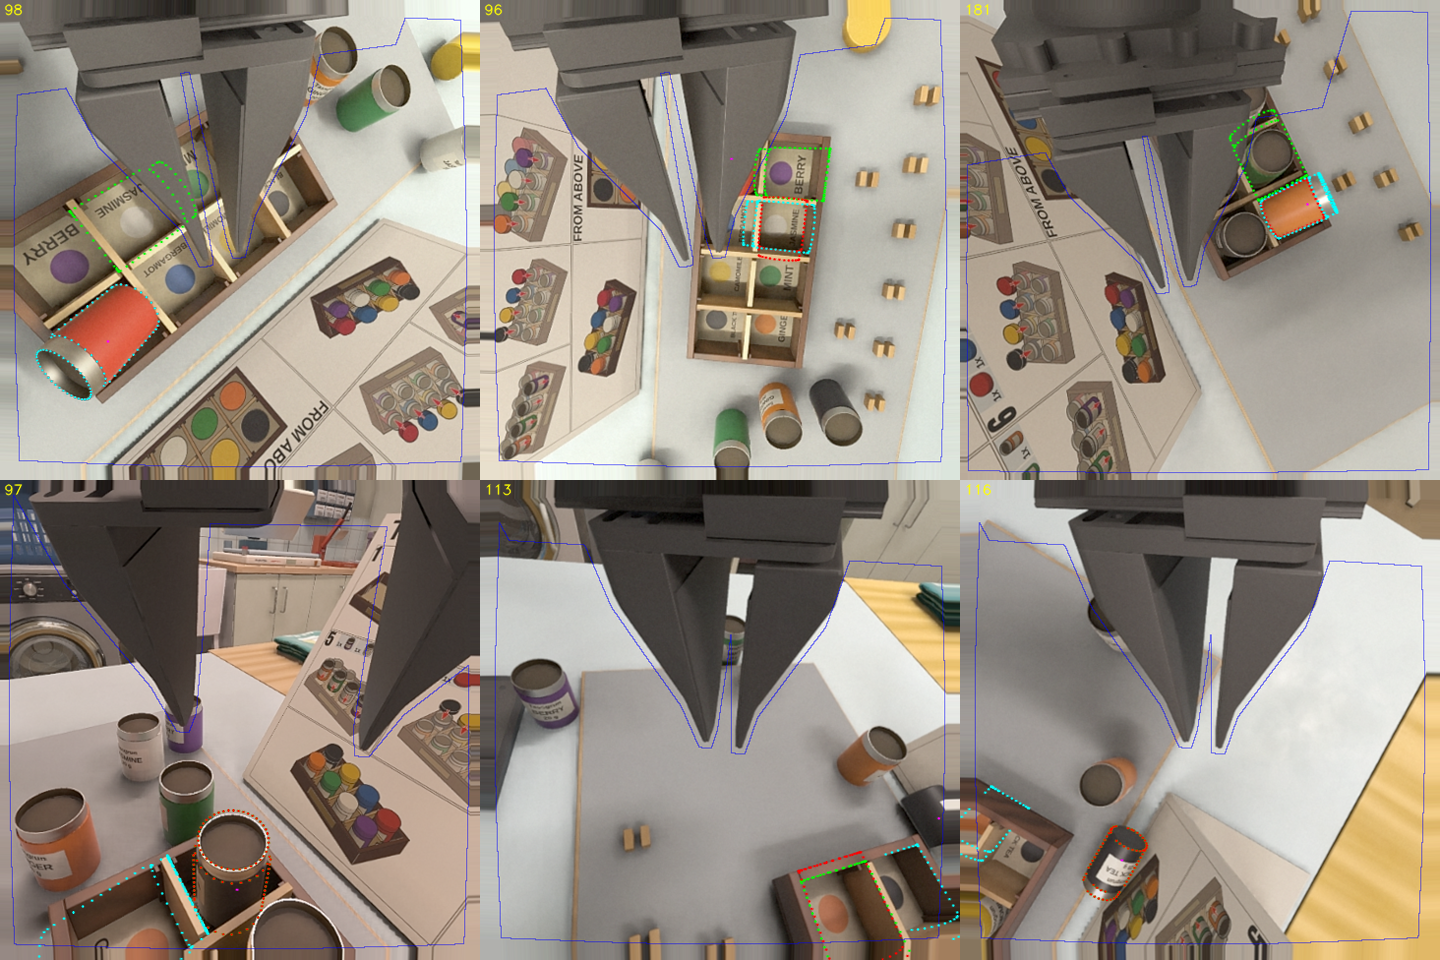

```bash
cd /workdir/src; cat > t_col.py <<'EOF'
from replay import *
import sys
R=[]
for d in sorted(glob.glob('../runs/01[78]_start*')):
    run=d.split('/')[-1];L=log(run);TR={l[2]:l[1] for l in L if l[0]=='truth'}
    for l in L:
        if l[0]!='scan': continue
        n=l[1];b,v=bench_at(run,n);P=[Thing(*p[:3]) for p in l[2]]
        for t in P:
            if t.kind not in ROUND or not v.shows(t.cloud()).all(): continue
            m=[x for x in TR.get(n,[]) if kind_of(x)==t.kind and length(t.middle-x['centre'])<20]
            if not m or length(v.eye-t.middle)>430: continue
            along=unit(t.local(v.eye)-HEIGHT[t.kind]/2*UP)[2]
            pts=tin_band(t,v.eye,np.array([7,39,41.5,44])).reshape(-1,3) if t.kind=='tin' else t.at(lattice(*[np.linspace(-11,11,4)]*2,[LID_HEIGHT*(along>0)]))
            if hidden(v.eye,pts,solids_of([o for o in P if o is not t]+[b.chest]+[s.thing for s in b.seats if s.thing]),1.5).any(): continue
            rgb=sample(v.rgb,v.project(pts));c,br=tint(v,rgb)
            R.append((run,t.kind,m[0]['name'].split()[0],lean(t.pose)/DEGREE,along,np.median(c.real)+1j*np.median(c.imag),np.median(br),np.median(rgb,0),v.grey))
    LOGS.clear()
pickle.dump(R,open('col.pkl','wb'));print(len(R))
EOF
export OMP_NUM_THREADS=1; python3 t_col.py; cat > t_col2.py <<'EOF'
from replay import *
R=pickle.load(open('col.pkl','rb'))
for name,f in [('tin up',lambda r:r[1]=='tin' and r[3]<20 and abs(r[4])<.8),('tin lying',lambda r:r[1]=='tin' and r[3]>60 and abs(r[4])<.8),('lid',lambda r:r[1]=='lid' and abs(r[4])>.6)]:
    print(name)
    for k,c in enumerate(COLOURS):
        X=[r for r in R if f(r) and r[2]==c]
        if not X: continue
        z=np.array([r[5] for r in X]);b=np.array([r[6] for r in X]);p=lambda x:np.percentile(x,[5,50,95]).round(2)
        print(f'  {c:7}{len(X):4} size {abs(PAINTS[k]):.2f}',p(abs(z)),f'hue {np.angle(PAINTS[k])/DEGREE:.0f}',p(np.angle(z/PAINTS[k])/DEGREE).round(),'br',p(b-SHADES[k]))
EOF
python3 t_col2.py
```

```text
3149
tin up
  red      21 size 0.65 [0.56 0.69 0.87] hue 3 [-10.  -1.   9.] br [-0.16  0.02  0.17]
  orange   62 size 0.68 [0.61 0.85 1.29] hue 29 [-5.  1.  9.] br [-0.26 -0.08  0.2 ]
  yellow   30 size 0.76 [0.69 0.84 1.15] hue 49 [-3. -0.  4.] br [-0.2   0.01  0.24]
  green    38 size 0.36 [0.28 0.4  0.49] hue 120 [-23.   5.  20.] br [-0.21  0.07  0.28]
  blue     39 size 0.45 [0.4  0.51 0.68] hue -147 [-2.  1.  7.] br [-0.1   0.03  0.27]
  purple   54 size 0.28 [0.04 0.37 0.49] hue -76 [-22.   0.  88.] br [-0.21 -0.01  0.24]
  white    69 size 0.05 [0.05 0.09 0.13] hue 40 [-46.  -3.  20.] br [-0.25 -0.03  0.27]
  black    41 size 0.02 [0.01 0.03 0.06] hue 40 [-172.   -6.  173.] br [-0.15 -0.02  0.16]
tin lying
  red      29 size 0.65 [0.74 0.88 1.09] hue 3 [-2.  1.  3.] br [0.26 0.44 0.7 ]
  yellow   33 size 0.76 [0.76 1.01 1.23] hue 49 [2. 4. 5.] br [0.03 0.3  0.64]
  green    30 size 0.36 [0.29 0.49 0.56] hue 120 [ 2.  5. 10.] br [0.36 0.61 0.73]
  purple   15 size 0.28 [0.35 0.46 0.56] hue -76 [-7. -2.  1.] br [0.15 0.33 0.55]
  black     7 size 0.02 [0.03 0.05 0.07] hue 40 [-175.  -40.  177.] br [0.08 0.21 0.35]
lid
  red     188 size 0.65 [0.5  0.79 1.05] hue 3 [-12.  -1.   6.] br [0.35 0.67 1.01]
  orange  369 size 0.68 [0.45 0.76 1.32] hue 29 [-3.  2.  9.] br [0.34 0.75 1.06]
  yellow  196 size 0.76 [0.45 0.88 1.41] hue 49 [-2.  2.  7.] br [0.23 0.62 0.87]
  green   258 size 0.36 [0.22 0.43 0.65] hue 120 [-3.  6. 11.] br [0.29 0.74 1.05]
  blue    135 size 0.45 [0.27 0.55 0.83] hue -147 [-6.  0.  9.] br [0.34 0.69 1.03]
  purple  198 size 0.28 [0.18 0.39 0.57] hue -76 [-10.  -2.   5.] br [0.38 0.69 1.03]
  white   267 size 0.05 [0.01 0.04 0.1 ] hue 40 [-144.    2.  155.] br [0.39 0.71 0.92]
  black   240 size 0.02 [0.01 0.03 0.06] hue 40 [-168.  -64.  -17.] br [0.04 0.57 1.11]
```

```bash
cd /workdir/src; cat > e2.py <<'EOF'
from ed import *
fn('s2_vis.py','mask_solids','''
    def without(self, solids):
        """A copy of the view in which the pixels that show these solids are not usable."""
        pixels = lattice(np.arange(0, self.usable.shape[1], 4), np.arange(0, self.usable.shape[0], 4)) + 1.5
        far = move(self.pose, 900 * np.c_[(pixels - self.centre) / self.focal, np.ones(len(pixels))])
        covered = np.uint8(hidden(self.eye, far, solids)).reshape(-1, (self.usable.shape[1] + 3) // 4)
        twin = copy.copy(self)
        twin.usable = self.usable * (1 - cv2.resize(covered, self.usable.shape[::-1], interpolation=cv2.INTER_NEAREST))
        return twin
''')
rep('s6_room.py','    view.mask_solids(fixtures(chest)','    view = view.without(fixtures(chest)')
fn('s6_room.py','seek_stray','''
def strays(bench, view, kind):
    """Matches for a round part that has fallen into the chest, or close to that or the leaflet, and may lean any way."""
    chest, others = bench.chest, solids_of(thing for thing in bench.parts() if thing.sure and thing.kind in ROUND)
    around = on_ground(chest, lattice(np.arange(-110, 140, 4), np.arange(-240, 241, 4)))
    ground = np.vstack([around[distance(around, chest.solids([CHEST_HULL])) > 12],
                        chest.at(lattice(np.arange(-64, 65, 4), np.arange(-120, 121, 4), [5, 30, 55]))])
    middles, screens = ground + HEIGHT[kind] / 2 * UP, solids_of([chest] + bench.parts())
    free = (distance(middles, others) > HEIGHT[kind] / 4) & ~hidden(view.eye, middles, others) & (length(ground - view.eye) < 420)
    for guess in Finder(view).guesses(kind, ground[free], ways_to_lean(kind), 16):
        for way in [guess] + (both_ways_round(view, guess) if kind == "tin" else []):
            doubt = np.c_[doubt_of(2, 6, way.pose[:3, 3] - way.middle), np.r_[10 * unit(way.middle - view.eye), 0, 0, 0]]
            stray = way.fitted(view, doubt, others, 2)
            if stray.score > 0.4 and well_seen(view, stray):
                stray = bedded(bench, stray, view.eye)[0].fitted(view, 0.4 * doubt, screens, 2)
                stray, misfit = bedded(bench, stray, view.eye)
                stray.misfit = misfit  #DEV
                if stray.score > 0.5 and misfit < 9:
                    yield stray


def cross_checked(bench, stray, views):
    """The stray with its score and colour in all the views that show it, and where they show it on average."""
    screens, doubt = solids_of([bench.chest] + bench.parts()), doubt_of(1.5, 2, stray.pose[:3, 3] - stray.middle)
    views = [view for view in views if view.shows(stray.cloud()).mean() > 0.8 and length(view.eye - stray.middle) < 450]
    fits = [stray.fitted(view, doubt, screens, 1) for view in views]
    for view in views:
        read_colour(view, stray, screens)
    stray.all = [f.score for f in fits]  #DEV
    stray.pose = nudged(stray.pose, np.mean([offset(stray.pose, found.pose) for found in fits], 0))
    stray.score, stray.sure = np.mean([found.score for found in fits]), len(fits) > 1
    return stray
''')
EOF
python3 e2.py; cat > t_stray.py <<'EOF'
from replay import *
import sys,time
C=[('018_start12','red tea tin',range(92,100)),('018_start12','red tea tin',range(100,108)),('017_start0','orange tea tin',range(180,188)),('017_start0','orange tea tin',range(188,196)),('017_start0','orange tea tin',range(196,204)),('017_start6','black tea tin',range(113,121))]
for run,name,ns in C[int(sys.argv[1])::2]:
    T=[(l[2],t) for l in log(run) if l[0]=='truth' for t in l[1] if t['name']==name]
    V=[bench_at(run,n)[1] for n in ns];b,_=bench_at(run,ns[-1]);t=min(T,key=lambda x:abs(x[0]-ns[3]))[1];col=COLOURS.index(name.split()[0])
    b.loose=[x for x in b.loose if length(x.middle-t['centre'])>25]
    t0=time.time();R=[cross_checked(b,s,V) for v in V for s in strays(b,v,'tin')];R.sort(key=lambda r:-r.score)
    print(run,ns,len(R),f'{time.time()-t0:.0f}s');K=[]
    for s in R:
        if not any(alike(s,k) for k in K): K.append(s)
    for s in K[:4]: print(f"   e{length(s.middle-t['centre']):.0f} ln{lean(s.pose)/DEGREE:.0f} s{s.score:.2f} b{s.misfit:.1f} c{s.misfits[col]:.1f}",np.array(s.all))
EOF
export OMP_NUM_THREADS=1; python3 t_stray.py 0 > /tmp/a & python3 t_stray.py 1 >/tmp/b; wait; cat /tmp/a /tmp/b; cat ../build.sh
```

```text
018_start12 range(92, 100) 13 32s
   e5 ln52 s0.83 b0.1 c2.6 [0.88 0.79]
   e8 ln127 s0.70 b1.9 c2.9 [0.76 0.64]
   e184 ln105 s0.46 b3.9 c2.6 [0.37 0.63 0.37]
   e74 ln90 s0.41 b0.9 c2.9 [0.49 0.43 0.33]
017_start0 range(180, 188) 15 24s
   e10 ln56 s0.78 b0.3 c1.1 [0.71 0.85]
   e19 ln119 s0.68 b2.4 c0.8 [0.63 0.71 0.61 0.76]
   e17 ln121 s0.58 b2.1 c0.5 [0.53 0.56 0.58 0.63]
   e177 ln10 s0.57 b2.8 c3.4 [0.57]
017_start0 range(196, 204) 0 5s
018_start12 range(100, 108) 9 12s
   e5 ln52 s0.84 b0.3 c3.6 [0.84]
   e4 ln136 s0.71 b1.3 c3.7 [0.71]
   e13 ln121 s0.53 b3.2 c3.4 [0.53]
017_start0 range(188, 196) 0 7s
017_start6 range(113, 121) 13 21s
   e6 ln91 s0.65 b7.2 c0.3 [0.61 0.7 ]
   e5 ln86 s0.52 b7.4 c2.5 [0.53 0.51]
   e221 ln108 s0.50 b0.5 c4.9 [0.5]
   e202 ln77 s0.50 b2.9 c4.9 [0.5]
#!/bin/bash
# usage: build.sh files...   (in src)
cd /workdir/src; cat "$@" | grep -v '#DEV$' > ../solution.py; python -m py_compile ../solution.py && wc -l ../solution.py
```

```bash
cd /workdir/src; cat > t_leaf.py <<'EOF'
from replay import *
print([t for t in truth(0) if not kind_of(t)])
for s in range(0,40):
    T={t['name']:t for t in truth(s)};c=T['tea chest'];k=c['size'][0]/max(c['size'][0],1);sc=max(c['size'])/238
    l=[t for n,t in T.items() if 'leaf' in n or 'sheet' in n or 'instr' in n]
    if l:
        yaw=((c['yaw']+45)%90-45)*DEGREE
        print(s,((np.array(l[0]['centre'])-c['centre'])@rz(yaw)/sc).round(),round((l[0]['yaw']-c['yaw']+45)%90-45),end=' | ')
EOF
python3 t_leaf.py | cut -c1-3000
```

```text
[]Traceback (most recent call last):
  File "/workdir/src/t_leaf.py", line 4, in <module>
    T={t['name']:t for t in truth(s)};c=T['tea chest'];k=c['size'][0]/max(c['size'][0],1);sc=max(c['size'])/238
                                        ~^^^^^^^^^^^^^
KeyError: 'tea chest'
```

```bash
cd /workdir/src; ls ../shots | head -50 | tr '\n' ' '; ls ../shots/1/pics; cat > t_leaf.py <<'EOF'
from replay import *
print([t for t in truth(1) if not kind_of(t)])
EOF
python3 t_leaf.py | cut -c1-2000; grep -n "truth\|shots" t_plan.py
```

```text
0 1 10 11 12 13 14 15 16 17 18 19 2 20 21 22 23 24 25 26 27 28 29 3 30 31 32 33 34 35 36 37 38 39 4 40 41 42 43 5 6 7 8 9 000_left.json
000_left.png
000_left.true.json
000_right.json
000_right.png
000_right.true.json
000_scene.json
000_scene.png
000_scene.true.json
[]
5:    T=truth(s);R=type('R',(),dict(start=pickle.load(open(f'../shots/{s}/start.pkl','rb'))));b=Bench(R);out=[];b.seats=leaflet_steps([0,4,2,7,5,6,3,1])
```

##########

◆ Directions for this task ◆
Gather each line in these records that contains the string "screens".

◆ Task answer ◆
    middles, screens = ground + HEIGHT[kind] / 2 * UP, solids_of([chest] + bench.parts())
                stray = bedded(bench, stray, view.eye)[0].fitted(view, 0.4 * doubt, screens, 2)
    screens, doubt = solids_of([bench.chest] + bench.parts()), doubt_of(1.5, 2, stray.pose[:3, 3] - stray.middle)
    fits = [stray.fitted(view, doubt, screens, 1) for view in views]
        read_colour(view, stray, screens)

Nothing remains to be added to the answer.